ホテルにチェックインすると、スタッフは明日の朝に迎えに来ると告げ、帰って行った。ユカがドアを開けると、テレビ、テーブル、ベッドが目に入る。だがシングルにしてはベッドは横幅が広いし、ユニットバスもかなり足を伸ばせるほど広かった。東京のビジネスホテルとは少しイメージが違うが、過ごしやすそうで安心した。そして窓から見える海を含めた景色がきれいだった。
スタッフからもらったおすすめの店一覧を見ていたが、特に行きたいと思う店はなかった。というよりも、明日からのことでユカは頭がいっぱいだった。この番組で好評を得られれば、あこがれだった女優への道が開けるかもしれない。かといってあざとい仕草や野心丸出しの行動は視聴者から嫌われるだろう。六日間を自然体で過ごせるのか、自然体でいいのか。ユカの悩みに答えは出なかった。それでもお腹は空いてきたので、ホテルのそばにあるコンビニまで足を運んだ。店内で焼いているパンをいくつかと、ペットボトルのミルクティーを買い、砂浜へ移動した。「パイナガマビーチ」と彫られた石碑の横を通り、砂浜へと続く階段に腰を下ろす。パンとミルクティーだけの食事だが、海と夕焼けが最高のごちそうになった。食べ終わってからも、ユカは立ち上がる気がしなかった。穏やかな波の音をいつまでも聞いていた。心が清らかに洗われていくようだった。一時間ほどたった頃、ユカは勢いよく立ち上がった。

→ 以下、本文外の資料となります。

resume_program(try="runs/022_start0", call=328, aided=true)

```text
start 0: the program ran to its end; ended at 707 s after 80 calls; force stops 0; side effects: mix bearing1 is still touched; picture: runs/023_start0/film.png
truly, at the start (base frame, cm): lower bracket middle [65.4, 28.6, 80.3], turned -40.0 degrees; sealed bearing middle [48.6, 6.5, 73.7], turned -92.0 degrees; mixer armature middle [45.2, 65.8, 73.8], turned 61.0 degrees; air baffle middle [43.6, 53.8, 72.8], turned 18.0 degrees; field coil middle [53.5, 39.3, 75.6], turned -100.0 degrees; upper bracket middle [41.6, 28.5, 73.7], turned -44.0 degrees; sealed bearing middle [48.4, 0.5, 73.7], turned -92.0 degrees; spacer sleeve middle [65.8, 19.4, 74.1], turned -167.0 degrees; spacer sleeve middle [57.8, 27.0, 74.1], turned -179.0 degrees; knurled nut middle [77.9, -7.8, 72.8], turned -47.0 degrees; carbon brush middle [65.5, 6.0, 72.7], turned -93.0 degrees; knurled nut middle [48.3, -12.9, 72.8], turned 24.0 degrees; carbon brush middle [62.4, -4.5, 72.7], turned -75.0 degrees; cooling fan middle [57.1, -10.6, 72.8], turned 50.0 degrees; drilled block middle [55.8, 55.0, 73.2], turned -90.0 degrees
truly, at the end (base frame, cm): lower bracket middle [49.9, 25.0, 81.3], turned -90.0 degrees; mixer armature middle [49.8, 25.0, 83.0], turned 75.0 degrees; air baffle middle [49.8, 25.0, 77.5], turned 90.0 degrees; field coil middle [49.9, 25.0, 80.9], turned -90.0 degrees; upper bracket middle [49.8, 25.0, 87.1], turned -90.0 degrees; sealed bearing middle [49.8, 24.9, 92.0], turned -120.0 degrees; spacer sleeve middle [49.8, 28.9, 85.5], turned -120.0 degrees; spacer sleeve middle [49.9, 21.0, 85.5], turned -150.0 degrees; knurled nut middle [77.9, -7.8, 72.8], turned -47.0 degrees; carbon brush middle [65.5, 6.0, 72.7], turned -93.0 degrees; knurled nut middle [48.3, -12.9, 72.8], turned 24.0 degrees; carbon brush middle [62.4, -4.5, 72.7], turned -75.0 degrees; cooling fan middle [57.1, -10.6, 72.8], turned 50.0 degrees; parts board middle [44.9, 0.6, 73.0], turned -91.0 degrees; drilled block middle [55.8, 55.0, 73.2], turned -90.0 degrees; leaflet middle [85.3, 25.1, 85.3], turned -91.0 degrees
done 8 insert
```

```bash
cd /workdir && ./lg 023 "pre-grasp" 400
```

「よし、明日からの六日間、あくまでも自分らしく過ごすぞ!」
悩みや邪念は浄化されたようだった。もう一度コンビニに寄り、オリオンビールを片手に部屋に戻った。お風呂上がりに一杯飲んだ後、ユカは心地よい眠りについた。
第二章 初顔合わせ
目覚めのシャワーを浴び、朝食をいただき、フロントでチェックアウトする。ちょうどその時に番組スタッフが迎えに来てくれた。ユカは後部座席に乗ったが、ここでも他の参加者はいなかった。どうやら港でようやく全員揃うらしい。ユカを乗せた車が港に着いたのはどうやら一番最後のようだった。
「ユカさん、おはようございます!よく眠れましたか?」
番組プロデューサーが愛想よく声をかけてくる。
「これで全員揃いました。島の宿泊施設の使い方や六日間の過ごし方のヒントなどは各自のタブレットにデータが入っていますので、後で見ておいてください。番組側から、あなた達にこうして欲しいとの指示はしません。やらせは一切ありません」
プロデューサーが全員を見渡し、いったん言葉を切った後、笑顔で続ける。
「あえて言うならば、六日間を楽しく過ごしてください。その楽しさが視聴者に伝わるだけでも、この番組は成功と思っていますので」
説明を受けている間にも、島で過ごすための荷物が運ばれてくる。それは食材であったり遊ぶための道具であったりと様々だ。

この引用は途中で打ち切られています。